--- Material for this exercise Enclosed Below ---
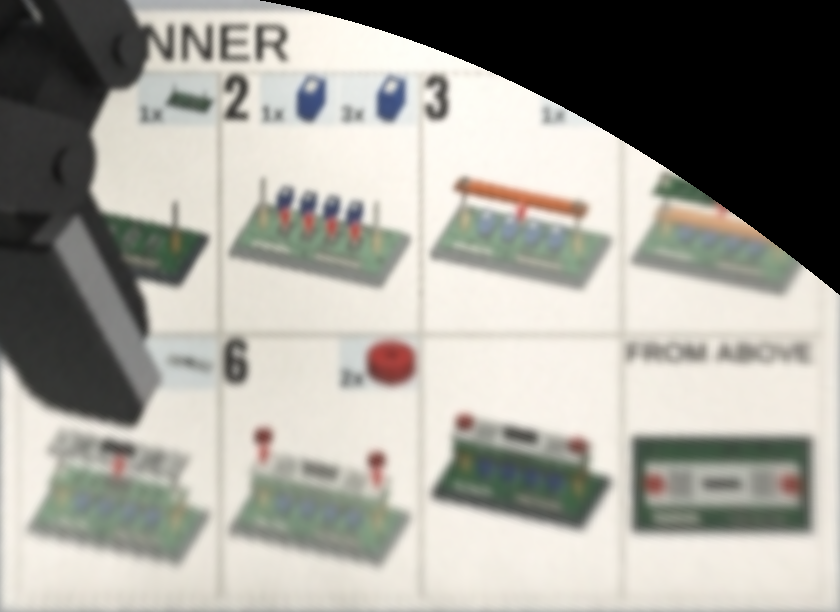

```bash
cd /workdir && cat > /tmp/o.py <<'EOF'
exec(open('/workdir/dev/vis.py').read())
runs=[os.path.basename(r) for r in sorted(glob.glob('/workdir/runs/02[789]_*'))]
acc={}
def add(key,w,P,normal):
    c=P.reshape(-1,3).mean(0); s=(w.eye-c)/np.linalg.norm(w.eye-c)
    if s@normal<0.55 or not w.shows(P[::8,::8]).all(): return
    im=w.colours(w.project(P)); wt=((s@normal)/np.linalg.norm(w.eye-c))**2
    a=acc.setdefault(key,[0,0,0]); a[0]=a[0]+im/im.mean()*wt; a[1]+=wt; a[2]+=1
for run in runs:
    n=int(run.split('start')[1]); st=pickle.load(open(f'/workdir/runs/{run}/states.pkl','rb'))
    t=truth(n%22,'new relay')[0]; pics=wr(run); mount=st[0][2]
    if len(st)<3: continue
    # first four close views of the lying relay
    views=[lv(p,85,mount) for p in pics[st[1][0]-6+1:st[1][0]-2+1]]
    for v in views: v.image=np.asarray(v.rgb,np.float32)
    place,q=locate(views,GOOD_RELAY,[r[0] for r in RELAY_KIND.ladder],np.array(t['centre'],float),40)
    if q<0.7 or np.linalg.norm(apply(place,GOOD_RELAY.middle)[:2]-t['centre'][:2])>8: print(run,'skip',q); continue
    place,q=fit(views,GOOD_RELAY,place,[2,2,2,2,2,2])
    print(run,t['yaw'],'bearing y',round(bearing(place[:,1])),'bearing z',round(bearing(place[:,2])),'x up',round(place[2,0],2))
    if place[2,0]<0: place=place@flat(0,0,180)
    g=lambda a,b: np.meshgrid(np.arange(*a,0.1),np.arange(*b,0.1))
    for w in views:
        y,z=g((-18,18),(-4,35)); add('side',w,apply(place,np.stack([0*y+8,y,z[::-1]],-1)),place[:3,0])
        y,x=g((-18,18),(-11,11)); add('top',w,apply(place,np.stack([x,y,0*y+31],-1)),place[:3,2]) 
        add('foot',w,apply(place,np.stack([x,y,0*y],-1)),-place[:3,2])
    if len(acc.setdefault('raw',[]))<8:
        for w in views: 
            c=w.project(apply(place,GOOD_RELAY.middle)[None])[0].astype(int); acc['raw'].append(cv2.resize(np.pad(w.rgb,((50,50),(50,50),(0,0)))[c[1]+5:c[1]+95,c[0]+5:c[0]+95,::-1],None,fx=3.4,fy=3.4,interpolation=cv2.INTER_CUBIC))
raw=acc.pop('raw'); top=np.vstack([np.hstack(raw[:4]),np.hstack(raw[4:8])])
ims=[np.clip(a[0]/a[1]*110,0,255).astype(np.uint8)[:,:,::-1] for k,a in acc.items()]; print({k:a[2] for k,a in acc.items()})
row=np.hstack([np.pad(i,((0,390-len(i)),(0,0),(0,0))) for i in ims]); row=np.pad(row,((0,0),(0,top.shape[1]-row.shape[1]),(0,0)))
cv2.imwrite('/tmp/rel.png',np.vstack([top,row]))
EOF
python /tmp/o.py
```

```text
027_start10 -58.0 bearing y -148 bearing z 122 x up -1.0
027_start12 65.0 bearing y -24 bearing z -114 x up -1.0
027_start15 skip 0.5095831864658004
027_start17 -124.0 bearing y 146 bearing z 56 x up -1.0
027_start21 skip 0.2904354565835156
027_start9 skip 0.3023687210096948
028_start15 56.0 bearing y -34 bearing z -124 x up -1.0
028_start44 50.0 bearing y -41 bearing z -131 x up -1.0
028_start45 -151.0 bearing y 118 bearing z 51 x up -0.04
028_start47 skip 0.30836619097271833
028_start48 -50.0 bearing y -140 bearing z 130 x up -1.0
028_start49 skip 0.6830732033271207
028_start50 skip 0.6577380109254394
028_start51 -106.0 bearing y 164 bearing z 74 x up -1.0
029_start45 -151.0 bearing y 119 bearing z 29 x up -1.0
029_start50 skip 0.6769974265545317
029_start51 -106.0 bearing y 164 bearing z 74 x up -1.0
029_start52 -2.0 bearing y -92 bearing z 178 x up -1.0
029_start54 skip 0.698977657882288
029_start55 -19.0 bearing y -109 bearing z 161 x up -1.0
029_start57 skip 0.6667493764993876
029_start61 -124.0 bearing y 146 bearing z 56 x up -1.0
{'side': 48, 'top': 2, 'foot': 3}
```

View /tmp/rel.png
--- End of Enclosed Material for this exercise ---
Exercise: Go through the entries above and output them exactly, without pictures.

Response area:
```bash
cd /workdir && cat > /tmp/o.py <<'EOF'
exec(open('/workdir/dev/vis.py').read())
runs=[os.path.basename(r) for r in sorted(glob.glob('/workdir/runs/02[789]_*'))]
acc={}
def add(key,w,P,normal):
    c=P.reshape(-1,3).mean(0); s=(w.eye-c)/np.linalg.norm(w.eye-c)
    if s@normal<0.55 or not w.shows(P[::8,::8]).all(): return
    im=w.colours(w.project(P)); wt=((s@normal)/np.linalg.norm(w.eye-c))**2
    a=acc.setdefault(key,[0,0,0]); a[0]=a[0]+im/im.mean()*wt; a[1]+=wt; a[2]+=1
for run in runs:
    n=int(run.split('start')[1]); st=pickle.load(open(f'/workdir/runs/{run}/states.pkl','rb'))
    t=truth(n%22,'new relay')[0]; pics=wr(run); mount=st[0][2]
    if len(st)<3: continue
    # first four close views of the lying relay
    views=[lv(p,85,mount) for p in pics[st[1][0]-6+1:st[1][0]-2+1]]
    for v in views: v.image=np.asarray(v.rgb,np.float32)
    place,q=locate(views,GOOD_RELAY,[r[0] for r in RELAY_KIND.ladder],np.array(t['centre'],float),40)
    if q<0.7 or np.linalg.norm(apply(place,GOOD_RELAY.middle)[:2]-t['centre'][:2])>8: print(run,'skip',q); continue
    place,q=fit(views,GOOD_RELAY,place,[2,2,2,2,2,2])
    print(run,t['yaw'],'bearing y',round(bearing(place[:,1])),'bearing z',round(bearing(place[:,2])),'x up',round(place[2,0],2))
    if place[2,0]<0: place=place@flat(0,0,180)
    g=lambda a,b: np.meshgrid(np.arange(*a,0.1),np.arange(*b,0.1))
    for w in views:
        y,z=g((-18,18),(-4,35)); add('side',w,apply(place,np.stack([0*y+8,y,z[::-1]],-1)),place[:3,0])
        y,x=g((-18,18),(-11,11)); add('top',w,apply(place,np.stack([x,y,0*y+31],-1)),place[:3,2]) 
        add('foot',w,apply(place,np.stack([x,y,0*y],-1)),-place[:3,2])
    if len(acc.setdefault('raw',[]))<8:
        for w in views: 
            c=w.project(apply(place,GOOD_RELAY.middle)[None])[0].astype(int); acc['raw'].append(cv2.resize(np.pad(w.rgb,((50,50),(50,50),(0,0)))[c[1]+5:c[1]+95,c[0]+5:c[0]+95,::-1],None,fx=3.4,fy=3.4,interpolation=cv2.INTER_CUBIC))
raw=acc.pop('raw'); top=np.vstack([np.hstack(raw[:4]),np.hstack(raw[4:8])])
ims=[np.clip(a[0]/a[1]*110,0,255).astype(np.uint8)[:,:,::-1] for k,a in acc.items()]; print({k:a[2] for k,a in acc.items()})
row=np.hstack([np.pad(i,((0,390-len(i)),(0,0),(0,0))) for i in ims]); row=np.pad(row,((0,0),(0,top.shape[1]-row.shape[1]),(0,0)))
cv2.imwrite('/tmp/rel.png',np.vstack([top,row]))
EOF
python /tmp/o.py
```

```text
027_start10 -58.0 bearing y -148 bearing z 122 x up -1.0
027_start12 65.0 bearing y -24 bearing z -114 x up -1.0
027_start15 skip 0.5095831864658004
027_start17 -124.0 bearing y 146 bearing z 56 x up -1.0
027_start21 skip 0.2904354565835156
027_start9 skip 0.3023687210096948
028_start15 56.0 bearing y -34 bearing z -124 x up -1.0
028_start44 50.0 bearing y -41 bearing z -131 x up -1.0
028_start45 -151.0 bearing y 118 bearing z 51 x up -0.04
028_start47 skip 0.30836619097271833
028_start48 -50.0 bearing y -140 bearing z 130 x up -1.0
028_start49 skip 0.6830732033271207
028_start50 skip 0.6577380109254394
028_start51 -106.0 bearing y 164 bearing z 74 x up -1.0
029_start45 -151.0 bearing y 119 bearing z 29 x up -1.0
029_start50 skip 0.6769974265545317
029_start51 -106.0 bearing y 164 bearing z 74 x up -1.0
029_start52 -2.0 bearing y -92 bearing z 178 x up -1.0
029_start54 skip 0.698977657882288
029_start55 -19.0 bearing y -109 bearing z 161 x up -1.0
029_start57 skip 0.6667493764993876
029_start61 -124.0 bearing y 146 bearing z 56 x up -1.0
{'side': 48, 'top': 2, 'foot': 3}
```

View /tmp/rel.png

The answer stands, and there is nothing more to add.